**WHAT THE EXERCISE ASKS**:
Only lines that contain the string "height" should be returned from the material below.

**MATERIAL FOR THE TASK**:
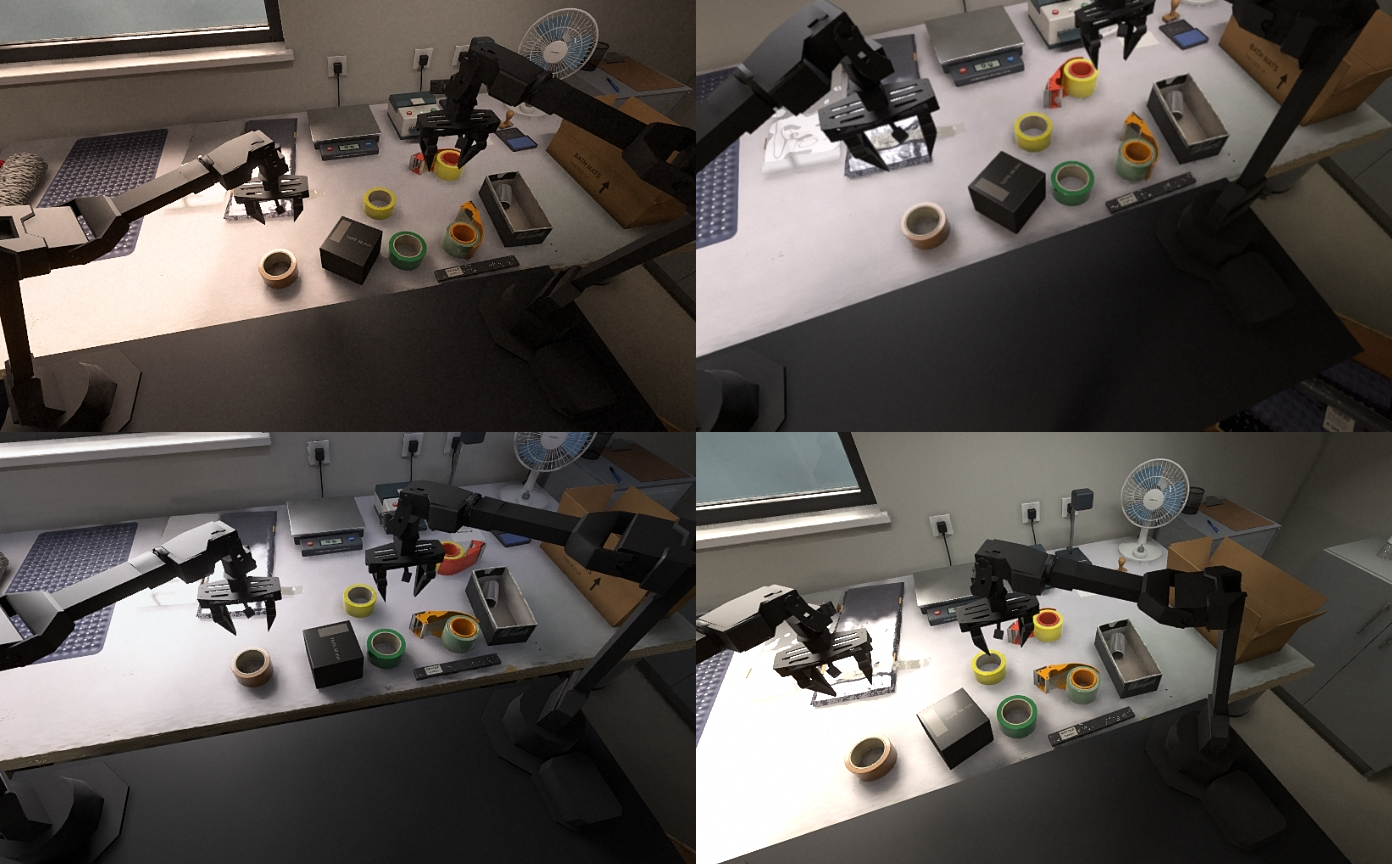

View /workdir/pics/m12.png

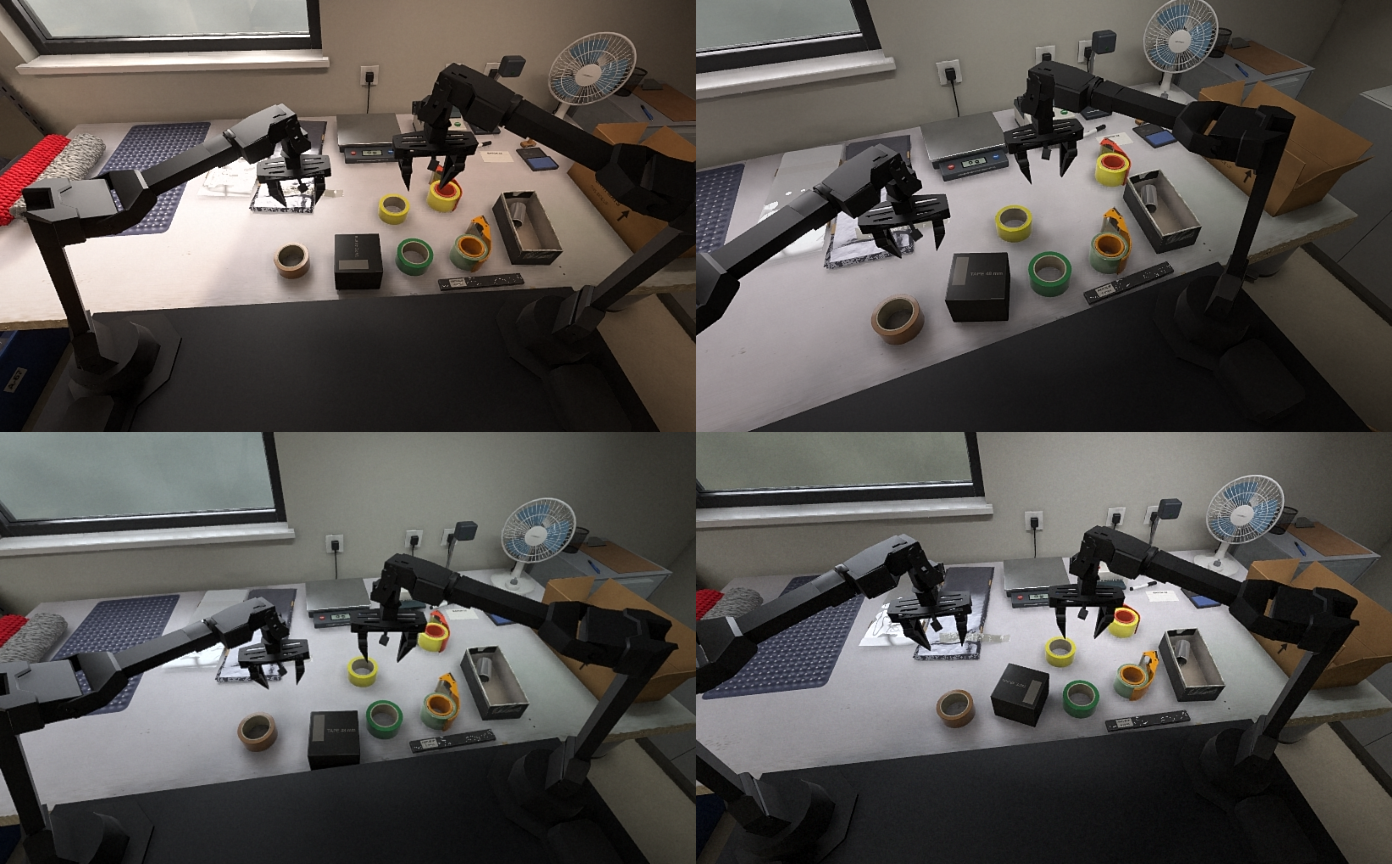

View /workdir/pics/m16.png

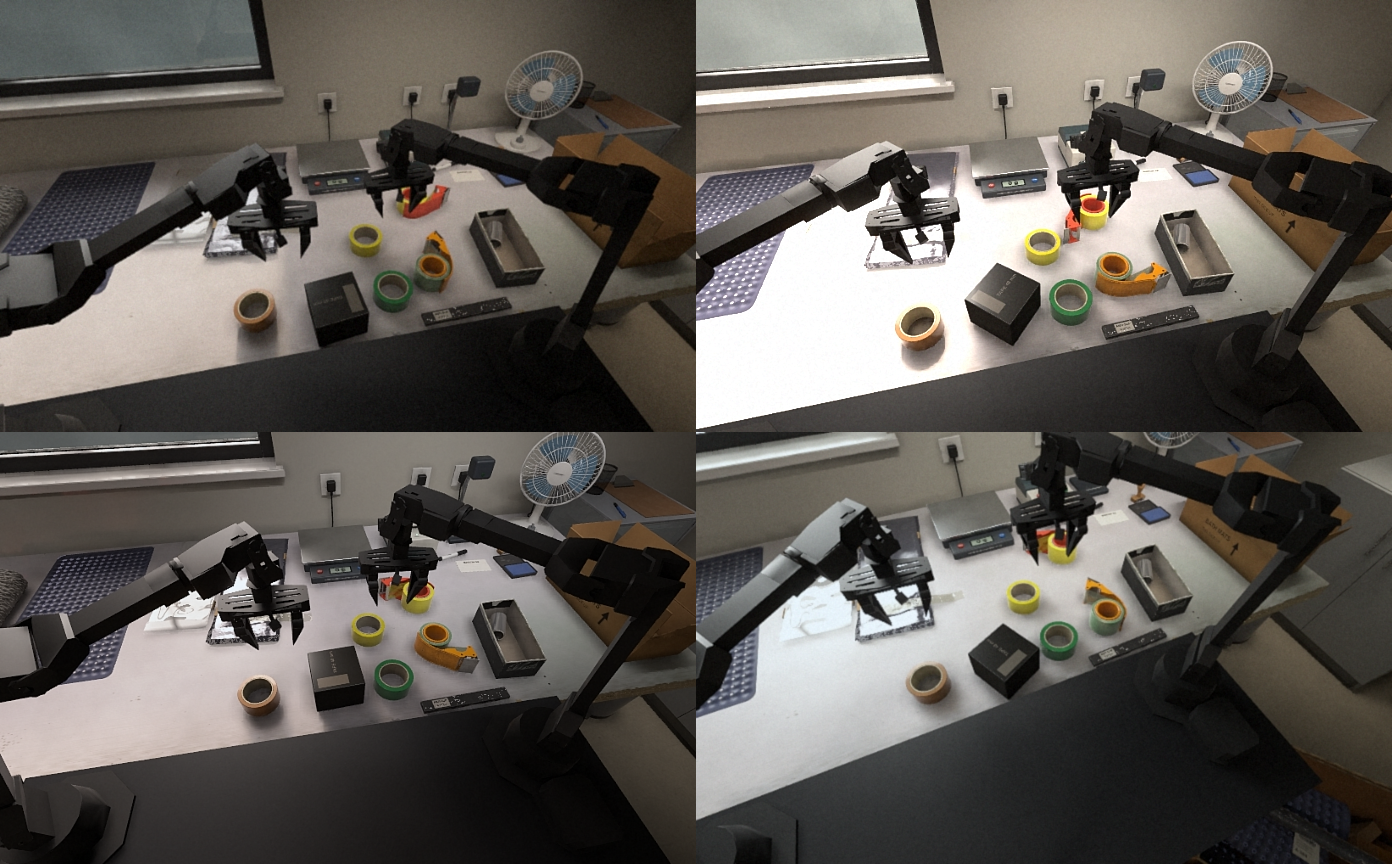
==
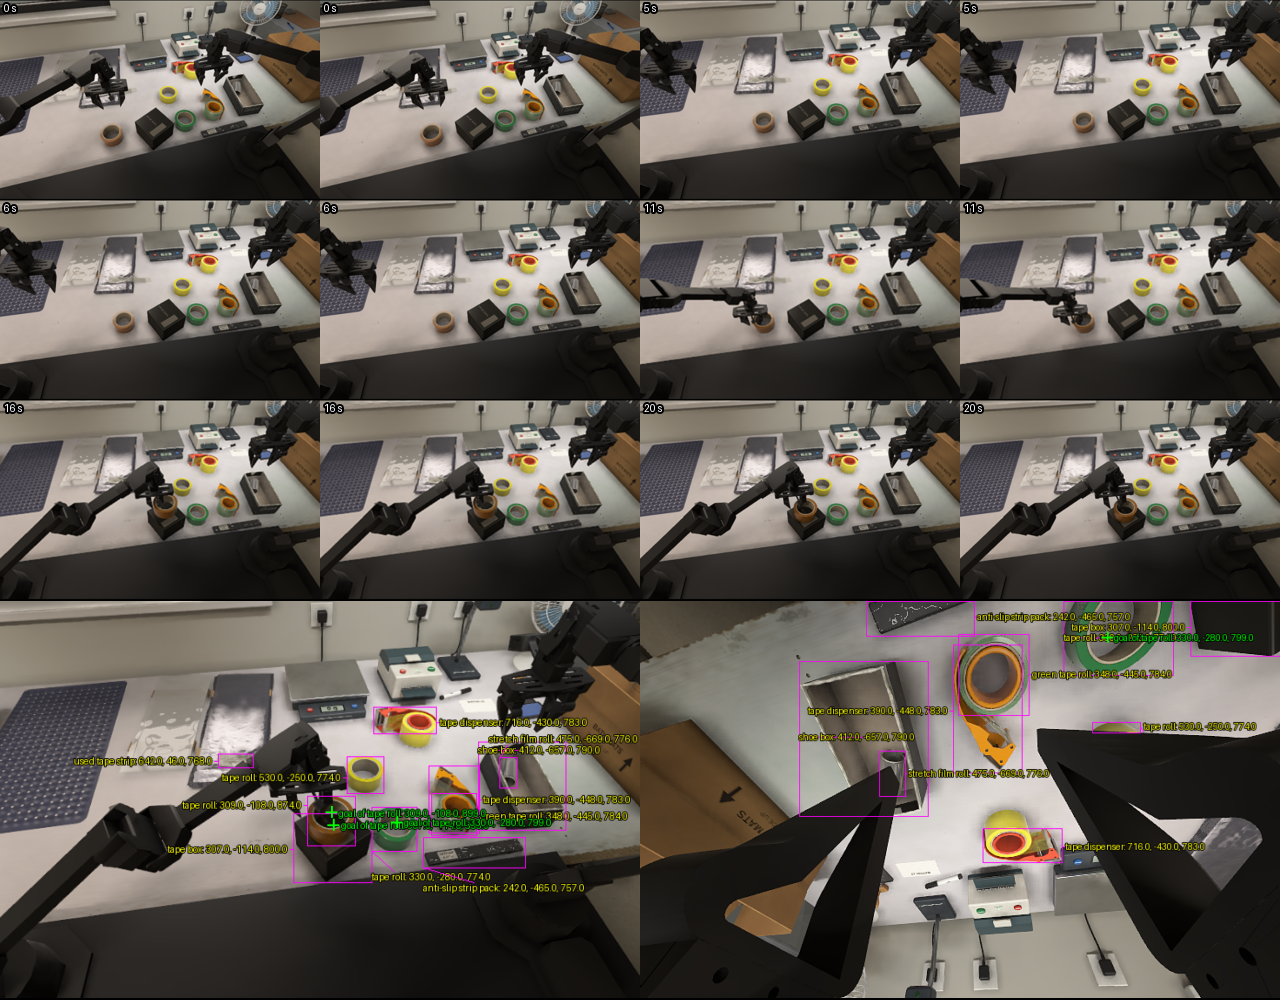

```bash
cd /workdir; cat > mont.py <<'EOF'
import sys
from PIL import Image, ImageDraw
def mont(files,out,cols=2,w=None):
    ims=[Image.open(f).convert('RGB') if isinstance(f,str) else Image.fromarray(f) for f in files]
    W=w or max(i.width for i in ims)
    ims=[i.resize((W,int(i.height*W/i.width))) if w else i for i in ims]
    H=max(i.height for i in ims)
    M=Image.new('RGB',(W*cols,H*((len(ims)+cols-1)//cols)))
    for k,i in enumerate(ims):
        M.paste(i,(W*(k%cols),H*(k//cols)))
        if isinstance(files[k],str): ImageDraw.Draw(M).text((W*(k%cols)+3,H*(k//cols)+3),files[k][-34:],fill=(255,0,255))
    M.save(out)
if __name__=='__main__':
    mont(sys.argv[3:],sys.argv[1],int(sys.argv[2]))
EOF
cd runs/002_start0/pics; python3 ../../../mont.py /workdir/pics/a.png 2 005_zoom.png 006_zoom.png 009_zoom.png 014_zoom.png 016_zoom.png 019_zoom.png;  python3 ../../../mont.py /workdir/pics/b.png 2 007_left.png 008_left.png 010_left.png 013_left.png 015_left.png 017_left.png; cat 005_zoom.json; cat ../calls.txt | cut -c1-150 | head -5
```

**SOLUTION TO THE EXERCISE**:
    ims=[i.resize((W,int(i.height*W/i.width))) if w else i for i in ims]
    H=max(i.height for i in ims)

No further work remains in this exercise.